In trying to describe the UNC political moment, one is faced with what can be called the evolution of the pragmatic thrust in the society. In The Metaphysical Club (2001), Louis Menand showed the powerful impact of the American Civil War on the making of intellectual giants such as John Dewey, Oliver Wendell Holmes Charles Sanders Peirce and William James. His work demonstrates how events shaped the philosophies of these historical players without their necessarily being aware of these factors. In A History of Britain, Simon Schama demonstrates how events shaped scholars such as John Locke and Adam Smith and politicians such as Oliver Cromwell and Robert Walpole. Although I do not place Panday in such exalted company, he, too, was shaped by events that were not entirely of his own making but which he exploited with dexterity and abandon. Like Walpole, we might say of Panday: "He had been lucky, not prescient." In other words, within the context of modern Trinbagonian politics, Panday must be seen as the political pragmatist, par excellence. His survival capacity remains inexhaustible.
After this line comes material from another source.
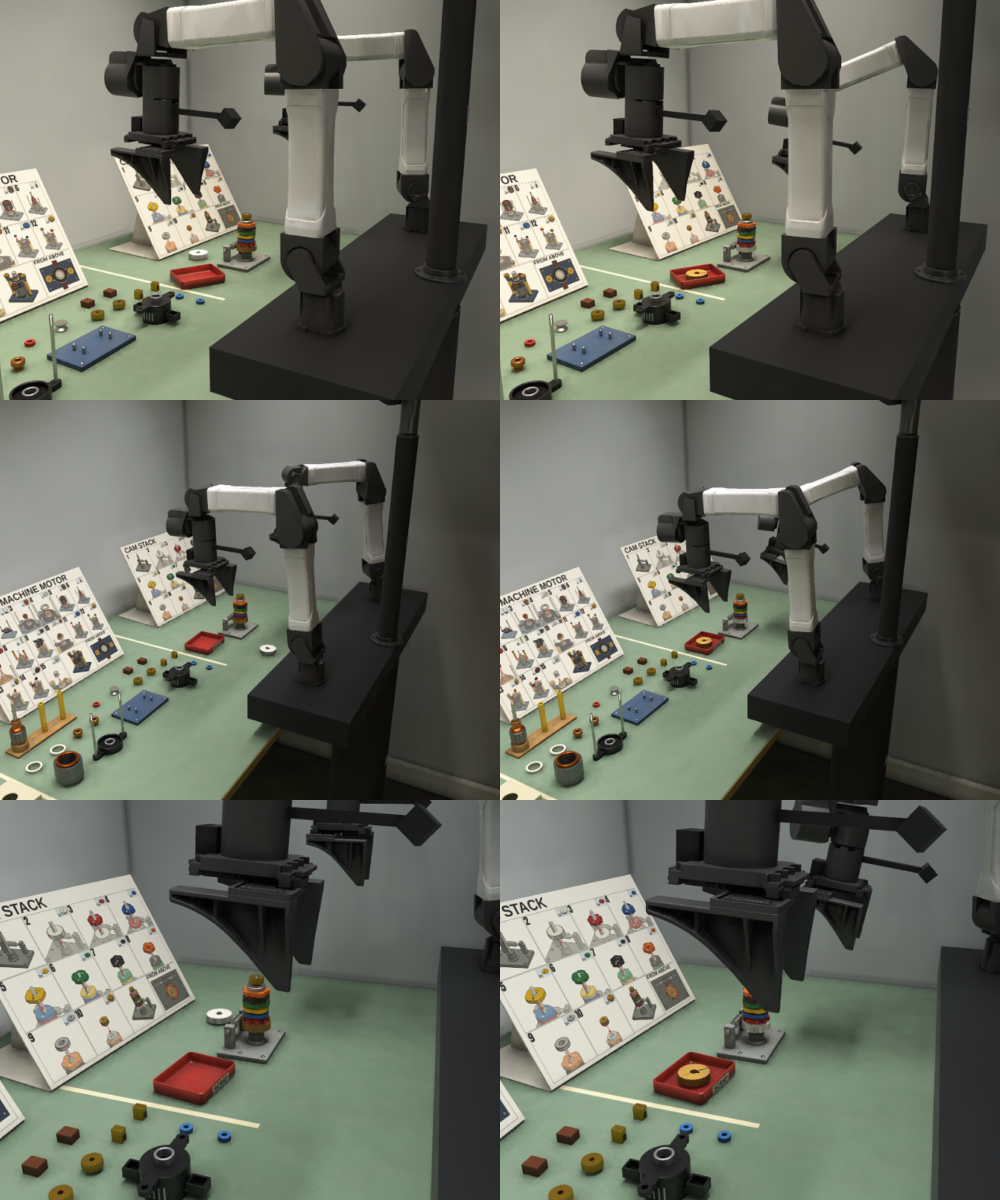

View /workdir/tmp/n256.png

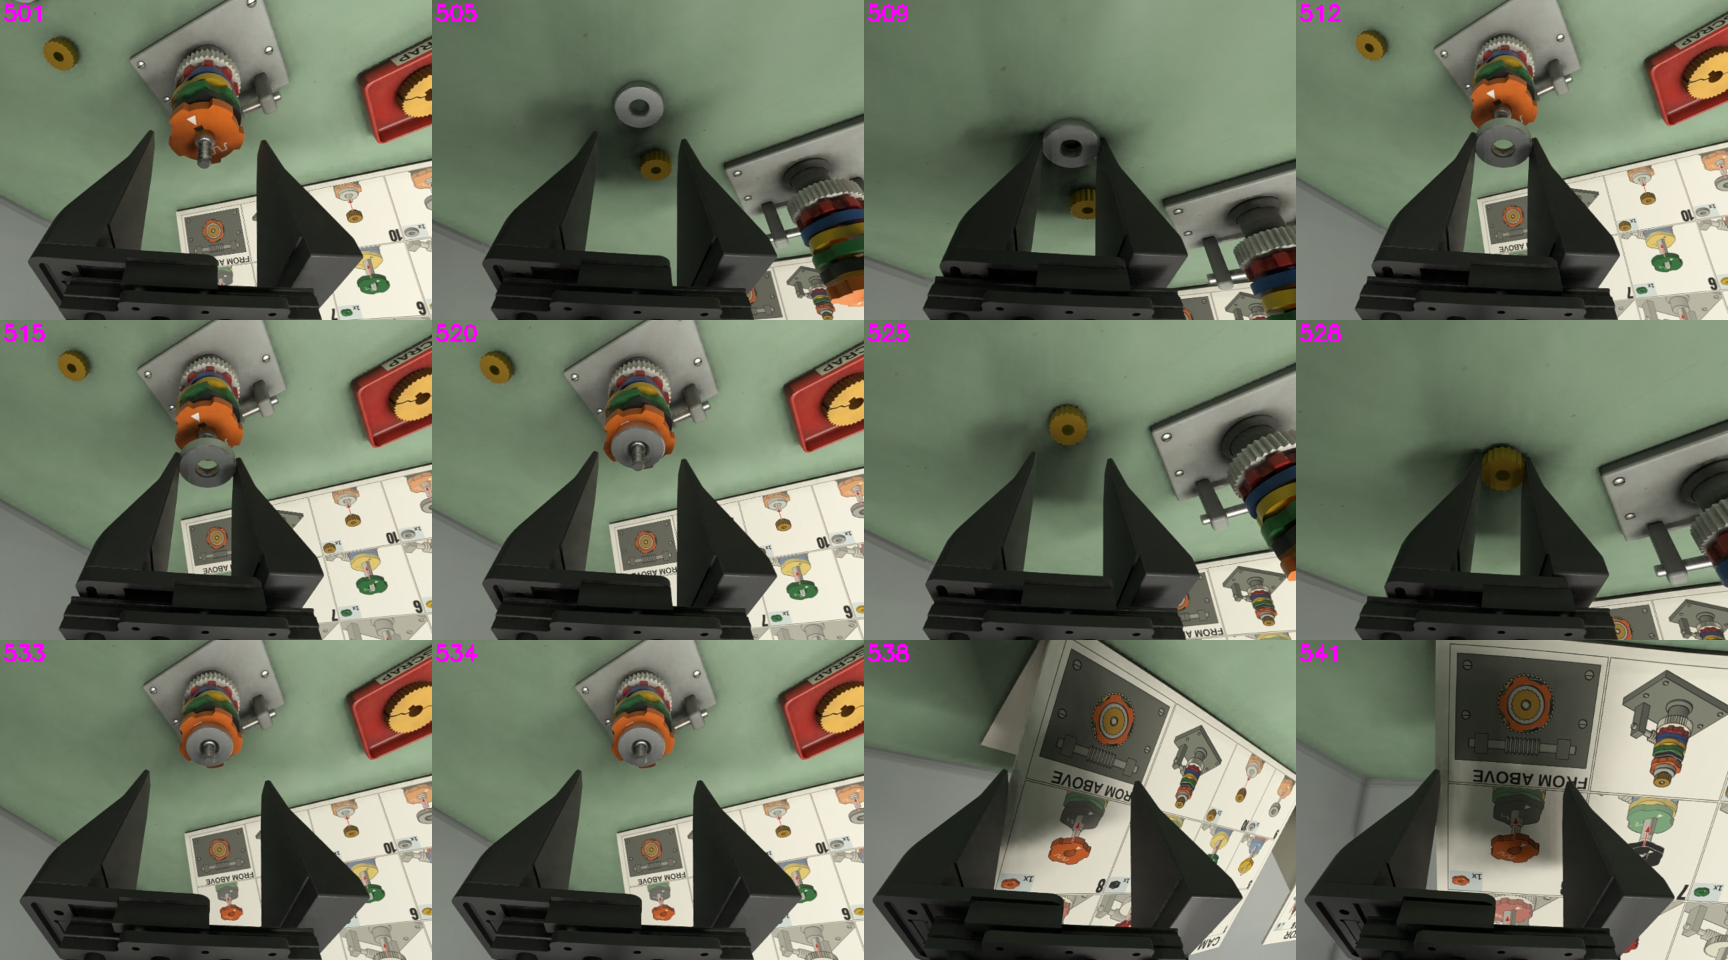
In the end, we can say that the most important moments in T&T's political history were the time of TWA, Butler's Home Rule Party, PNM, NAR and the ULF. The most important political personalities were Cipriani, Butler, Williams, Panday and Robinson, the latter using his presidency in an unprecedented manner to carry forward and enhance his political legacy. Of the two figures alive, Panday remains the ultimate pragmatist, working without a plan or a program but guided by instinct. Robinson, we can argue, gave the office of the Presidency a new status in that he seemed to suggest that in times of trouble the President must be the ultimate bulwark of national integrity.

Today, we are at the edge of a new political problematic. It demands an act of statesmanship on Panday's part in very much the same way that Albert Gore grudgingly gave way to George Bush in the furtherance of national unity. So, too, must Panday give way to Manning in the cause of national unity. Despite the discrepancies that existed in the last US elections, Gore realized that maintaining the wholeness of the nation was more important than any of his private desires. The Supreme Court spoke and he had to listen. In the event of a tied election or the death of the Prime Minister, our constitution calls for the President to determine the new President. We may not like his choice but a statesperson abide by that decision. Only such acceptance can guarantee the sanctity of national order and create the necessary social, civic and intellectual capital that is so necessary for our development. Our leaders, be they teachers, lawyers, doctors, or politicians, must invest in these assets to ensure the growth of the society.

As per usual, we will have to back back into a solution of our present crisis. If the political and social legacy of the 19th century seems somewhat incoherent, then the 20th century looks a bit more ordered in that one can to locate a different kind of rationality and a more systematic foundation for a new social order. How we move into this new order depends in part upon the structures we put in place and the social, political and intellectual capital we leave to our off spring. In spite of all of our problems, we did not do such a bad job. We enter this century more unified and more conscious of what it means to be a Trinbagonian. If only we would utilize them, I believe that we have all the tools at our disposal to leave our society a better place than we found it.